左蒲深知斬妖人的胃口奇大,買的飯菜亦是足斤足兩。

“你不去,我還要去呢。既然你去叫姚柚,我去將千戶拽過來。”

他不太喜歡姚柚,認為此人是偽君子,說的話與心裡想的根本不一樣。

寧長真可不會傻傻等著,拿起筷子,獨斟獨飲。

酒也是好酒,左蒲花了大價錢買來了四罈子龍湫酒,看樣子,今日是不醉不歸了。

姚柚在報案房埋頭寫著有關黑塔村的事。

“姚大哥?”趙蟾站在門外,輕聲喚道。

“回來了?怎麼樣,事情順利嗎?”姚柚笑問。

趙蟾重重點了點頭:“順利。”

“你能平平安安回來就好,來,坐。”

“左大哥買來了酒肉……”

“不急,做完眼前之事,再去喝個痛快。”

“好。”

既然姚柚執意先將黑塔村一事做完,趙蟾自是要配合。

他從離開縣城開始說,直到斬殺妖邪。略去黑塔基座的女子。

姚柚聽完,頓時皺起了眉頭。

“說完了?”

“說完了。”

姚柚左右看了看,見沒人,“你可知,報案的範玢死在了縣司。”

“啊?”此事他當真不知。

畢竟是一件小事,姚柚稍微提了提。

趙蟾嘆道:“那頭厲鬼真的是要讓黑塔村一人不留。”

“趙蟾。”姚柚喊了聲少年郎的名字。

“嗯,姚大哥你說,我聽著。”

“你是不是沒說完?”姚柚仔細觀察著他的神情。

一個人要是說謊,即使是喜怒不形於色的人,臉龐同樣有細微的變化。

這些變化很難察覺。

不過,姚柚比趙蟾的境界高,他嘗試著把握住這種神情轉換的變化。

趙蟾沉吟少許,並不想著誆騙姚柚,“姚大哥,此事……你最好不知道為好。”

“趙蟾,你只是採氣境修士……”

少年郎忽然悄聲道:“千戶也在。”

姚柚反倒是臉色劇變:“黑塔村一事,不同尋常?”

“嗯。”

“好,我明白了。”

姚柚垂頭奮筆疾書,把趙蟾描述的那些事精簡了一番,使其前後邏輯通順。

“姚大哥如何猜到的?”

他笑了,“我也處置過許多次妖患,你說的這些,卻是差了點東西。”

“什麼東西?”

“缺了妖魔的來歷。”

趙蟾點了點頭。

沒法說妖魔的來歷,恰恰因這一點,被姚柚抓住了。

要是說妖魔的來歷,必然提起被吳威以《誘心》害死的女子,那時,姚柚絕對會問,你怎麼知曉此事的?並且,妖邪是被妖氣點化才清醒繼而修練的,更是與吳威有千絲萬縷的聯絡。

“此事我會知會一聲千戶,你也別擔心。”姚柚輕聲道。

“有勞姚大哥。”

寫完,姚柚伸了個懶腰,起身,“走,大吃大喝一頓。
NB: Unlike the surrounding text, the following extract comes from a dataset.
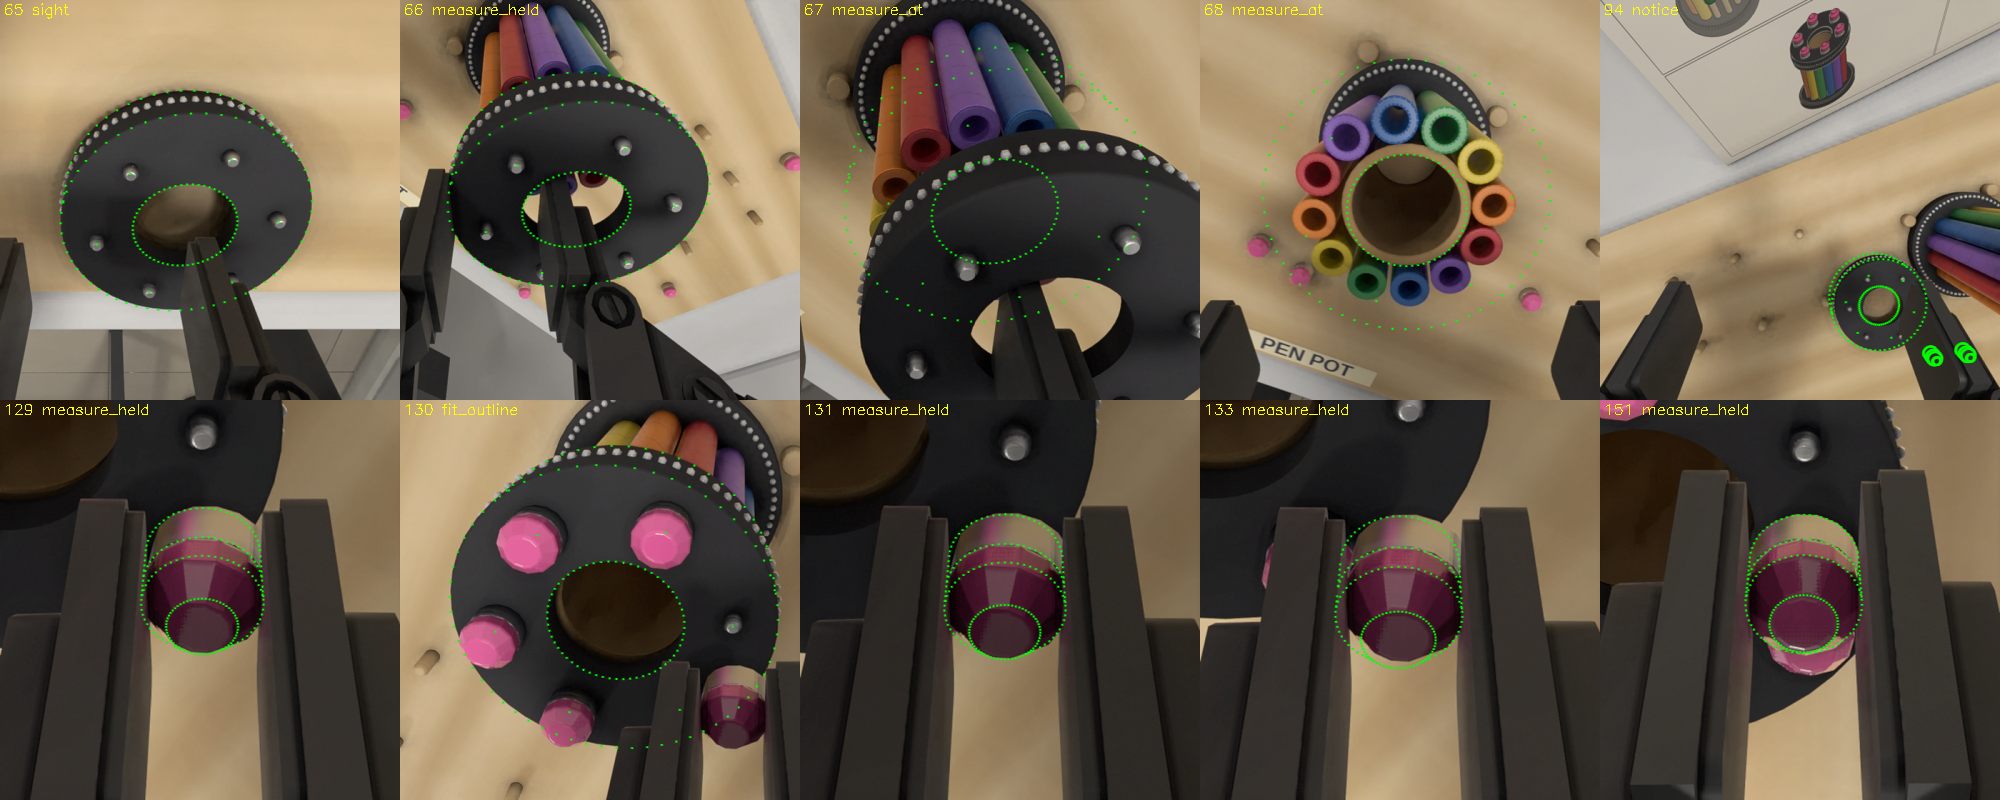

”

兩人去到趙蟾的房間,嚴義坐在上首,和寧長真剛碰完一杯酒,一飲而盡。

落座。

左蒲給趙蟾倒酒,笑道:“獨自解決妖患的感覺如何?”

“難受,不開心。”趙蟾實話實說,“那頭妖邪讓黑塔村村民自相殘殺。”

“我還以為你會被它嚇到。”左蒲故意說道。

寧長真白了他一眼:“你都是兵器房主官了,怎麼還是沒大沒小的?”

“是是是,寧百戶教訓的是。”左蒲皮笑肉不笑。

寧長真知曉左蒲的性子,便失笑道:“喝酒,堵上你的嘴。”

酒過三巡、菜過五味。

吳愈著重跟趙蟾講說了一些妖魔的弱點,吃飽喝足的離去了。

隨即是醉醺醺的左蒲和寧長真。

他們要想清醒,稍稍運轉下真氣,驅散酒氣便好。

房間裡剩下嚴義、姚柚以及打著飽嗝的趙蟾。

姚柚小聲道:“趙蟾告訴我,您去黑塔村了?”

嚴義等的就是他這句話。

趙蟾前去喊姚柚過來,不可能不說黑塔村的妖患,以姚柚這種老道斬妖人,哪會聽不出些許的蛛絲馬跡。

“的確出了點小事。”嚴義隨口道。

沒說太多。

“我可以知道嗎?”姚柚再次問道。

嚴義搖了搖頭,沒說話。

為了不尷尬,姚柚端著酒杯起身道:“我敬千戶一杯。”

喝完這杯酒,他也走了。

“你覺得姚柚此人如何?”

“姚大哥他……心思稍微重了些。”

“哼,你可知他剛剛為何追問黑塔村一事?”

“興許是好奇?”趙蟾試探道。

“你不必給他說好話,他也不會承你的情。”

“是。姚大哥早已感到縣司裡有貓膩。”趙蟾瞥著門外的那座假山,“吳威叛投金山洞,教人覺得不可思議。”

“徐師順一個人做的了嗎?”

“大概吳大哥幫了忙。”

“吳愈?”

“嗯。”

“你怎麼懷疑到他身上了?”

“只是覺得,陷害吳威,又做到神不知鬼不覺,就算他是寅賓房主官,一個人也不可能在眾目睽睽之下做到。況且,縣司裡還有您在。”

“當時我去殺金山洞四洞主了。”

“寧百戶可是在縣司,他亦是知命境。”

嚴義緩慢、沉重的頷首。

光徐師順一個人陷害吳威,與徐師順加上吳愈兩人陷害吳威,這是兩碼事。

“你若是我,現在該怎麼辦?”

“吳大哥喝了酒,正是上頭的時候,或許可以直接問問他。”趙蟾誠懇道,“潘先生曾在私塾教給我們一句話,浪子回頭、金不換。”

“好。”

嚴義起身走向前院。

趙蟾則收拾著杯盤狼藉的桌面。

有些事情,不弄清楚,如鯁在喉,尤其還牽扯到了天狼。

——

吳愈回到了寅賓房值勤,他讓寅賓房殘存的斬妖人都去休息、修練。

天色已晚。

點亮房間的燭火。

一燈如豆。

忽然感到門外有人。

猛地轉身。

“千戶?”

嚴義走進房間,坐在燭火旁,影子被照的長長的。

“坐。”

“是。千戶來此……”

“你給徐師順做了多少事?”

一句話。

吳愈驚恐的注視著他。

“您、您、您……”

嚴義乜著吳愈的神情,什麼都明白了:“吳威的事,我知道了。我只想搞清楚,徐師順有沒有投靠那頭天狼。”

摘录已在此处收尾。